MEXICO CITY (Reuters) – The Mexican government on Thursday floated the possibility that it will purchase far fewer COVID-19 vaccine doses from CanSino Biologics Inc than the 35 million doses announced last week by the country’s foreign minister.

Deputy Health Minister Hugo Lopez-Gatell, the government’s most prominent pandemic-response official, told W Radio that the amount of vaccines Mexico aims to buy from Chinese drugmaker CanSino is between 10 million and 35 million doses.

With the scramble for vaccine supplies heating up globally, Lopez-Gatell gave no reason why the government may purchase far less than planned. He said the government aims to finalize its contract with CanSino next week.

Lopez-Gatell also noted that the government is close to signing a separate vaccine contract with Johnson & Johnson’s Janssen unit for a potential 22 million doses.

Last week, Foreign Minister Marcelo Ebrard said the CanSino deal would supply 35 million doses of the company’s vaccine. This week, Ebrard said that at least five pharmaceutical companies have made COVID-19 vaccine proposals to Mexico with offered arrival dates as early as next month.

CanSino’s vaccine trials in Mexico are in Phase 3, the final step before certification by health authorities. The firm’s goal is to reach 15,000 volunteers in Mexico to complete the studies, but currently has just over 6,500. The global trial size is 40,000 volunteers.
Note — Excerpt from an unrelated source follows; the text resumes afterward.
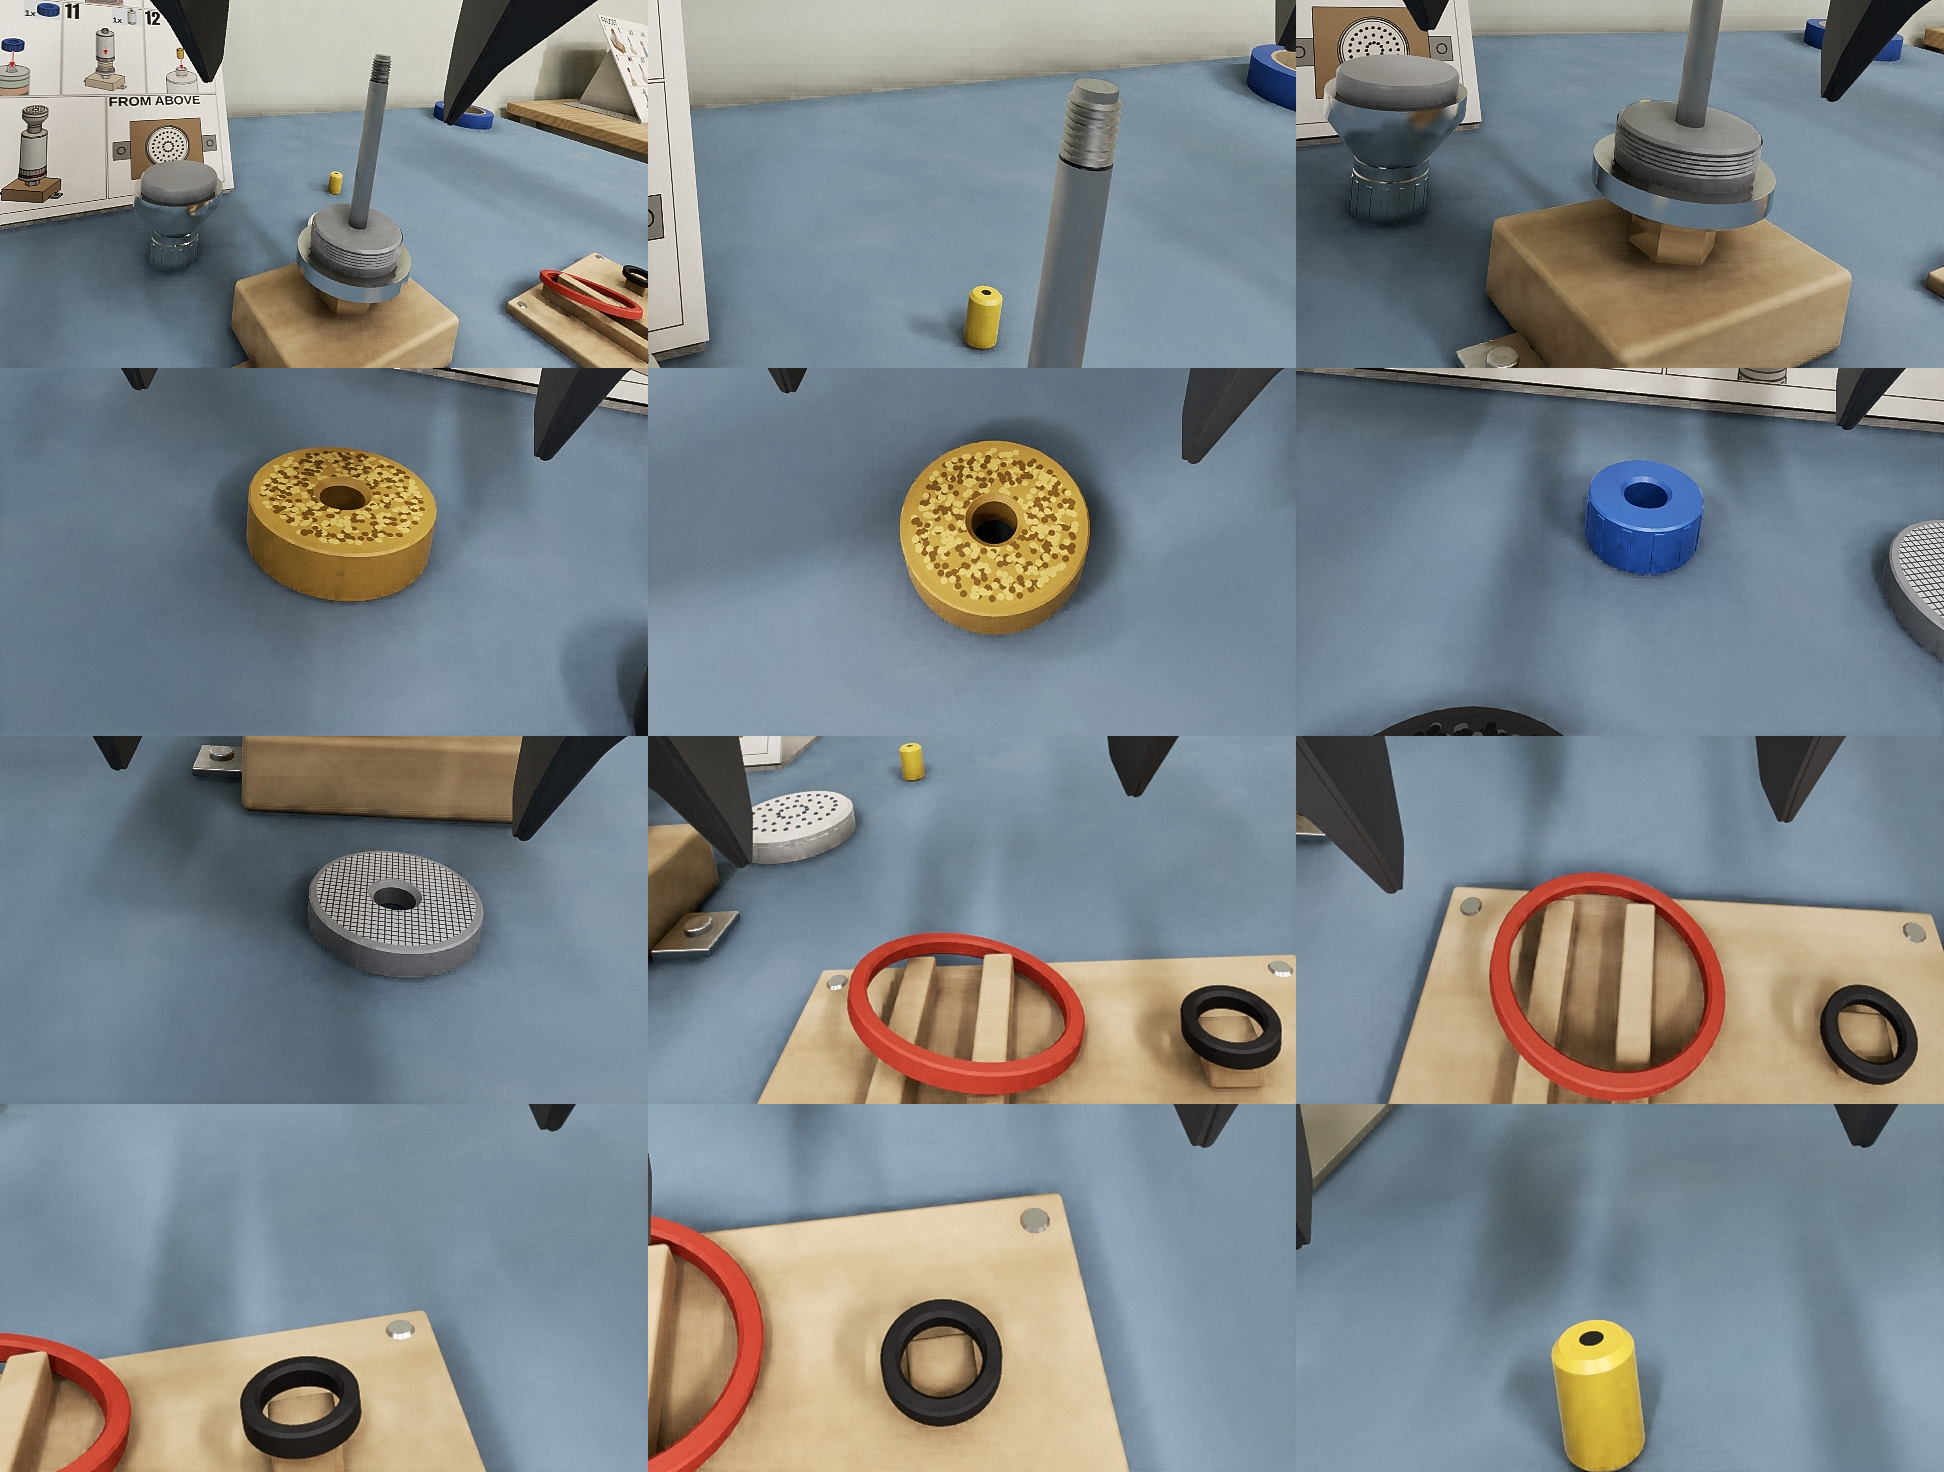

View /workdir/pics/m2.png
Full results of the 12-month study are expected by the end of next year, according to Annette Ortiz Austin, director of the EPIC Research CRO laboratory managing ity.

Positive preliminary data, however, could accelerate the process and enable CanSino to have the vaccine ready for distribution by early 2021, she added in an interview with Reuters.

Mexico also has firmer agreements with AstraZeneca, the WHO-backed COVAX scheme and U.S.-based Pfizer, which now has regulatory approval in Mexico for its vaccine and could begin arriving as soon next week.

Mexico has been hard-hit by the pandemic.

The government’s official count shows that fatalities due to the coronavirus surpassed 115,000 on Wednesday, the fourth highest death toll worldwide behind only the United States, Brazil and India.